По какой-то причине метод hdf5write
в MATLAB автоматически преобразует мои векторы строк в векторы столбцов, когда я перечитываю их:
>> hdf5write('/tmp/data.h5','/data',rand(1,10));
>> size(hdf5read('/tmp/data.h5','/data'))
ans =
10 1
Однако для вектора строк в третьем измерении,все возвращается просто отлично:
>> hdf5write('/tmp/data.h5','/data',rand(1,1,10));
>> size(hdf5read('/tmp/data.h5','/data'))
ans =
1 1 10
Как мне заставить hdf5write
сделать правильные вещи для векторов строк?Они должны возвращаться как 1 x 10, а не 10 x 1.

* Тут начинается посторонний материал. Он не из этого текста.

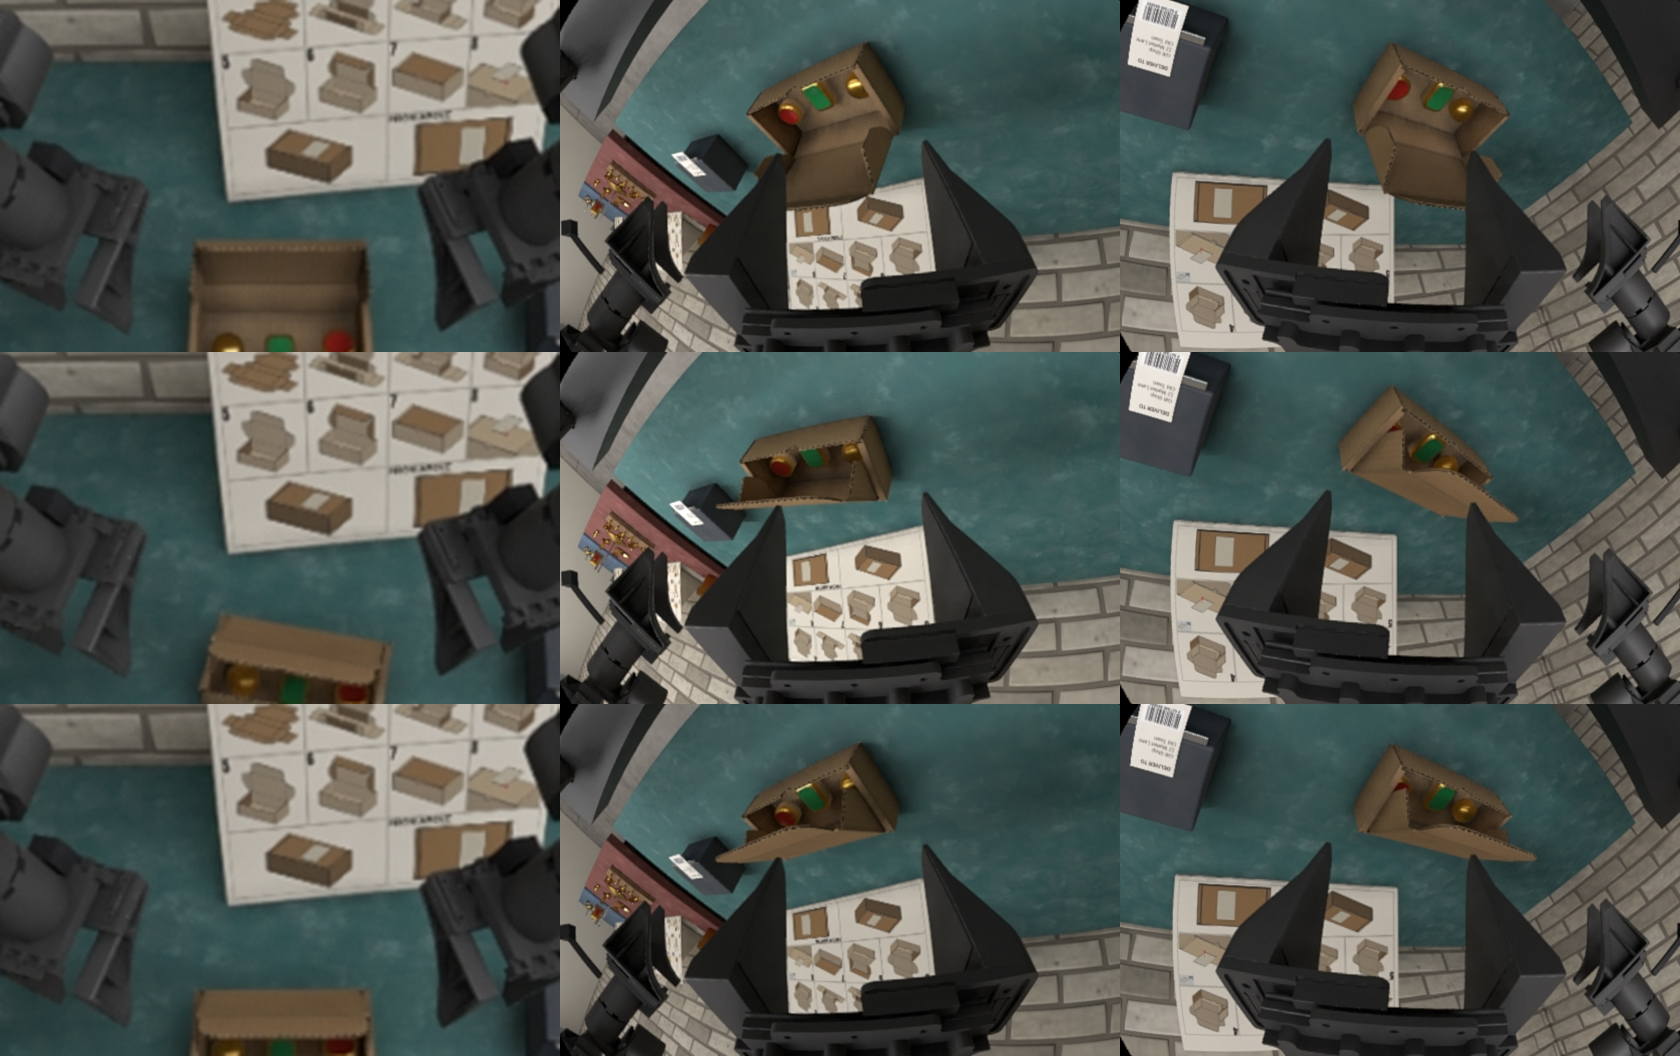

edit проблема немного сложнее, потому что я использую mex на основе c для фактического чтения данных позже, вместо этогоhdf5read
.Более того, проблема на самом деле заключается в hdf5write
, и это видно в самих файлах hdf5:
>> hdf5write('/tmp/data.h5','/data',randn(1,10));
>> ! h5ls /tmp/data.h5
data Dataset {10}
, то есть данные сохраняются как одномерный массив вфайл hdf5.Для сравнения я попробую то же самое с реальной 2-мерной матрицей (чтобы показать, как она выглядит), 1-мерным вектором столбца, 1-мерным вектором по третьему измерению и, для ударов, попробую V71Dimensions
трюк, который есть в справке для hdf5read
и hdf5write
:
>> hdf5write('/tmp/data.h5','/data',randn(10,1)); %1-d col vector
>> ! h5ls /tmp/data.h5
data Dataset {10}
>> hdf5write('/tmp/data.h5','/data',randn(1,1,10)); %1-d vector along 3rd dim; annoying
>> ! h5ls /tmp/data.h5
data Dataset {10, 1, 1}
>> hdf5write('/tmp/data.h5','/data',randn(2,5)); %2-d matrix. notice the reversal in dim order
>> ! h5ls /tmp/data.h5
data Dataset {5, 2}
>> hdf5write('/tmp/data.h5','/data',randn(1,10),'V71Dimensions',true); %1-d row; option does not help
>> ! h5ls /tmp/data.h5
data Dataset {10}
Итак, проблема, похоже, в hdf5write
.Флаг 'V71Dimensions'
не помогает: результирующий файл hdf5 по-прежнему является набором данных {10} вместо набора данных {10,1}.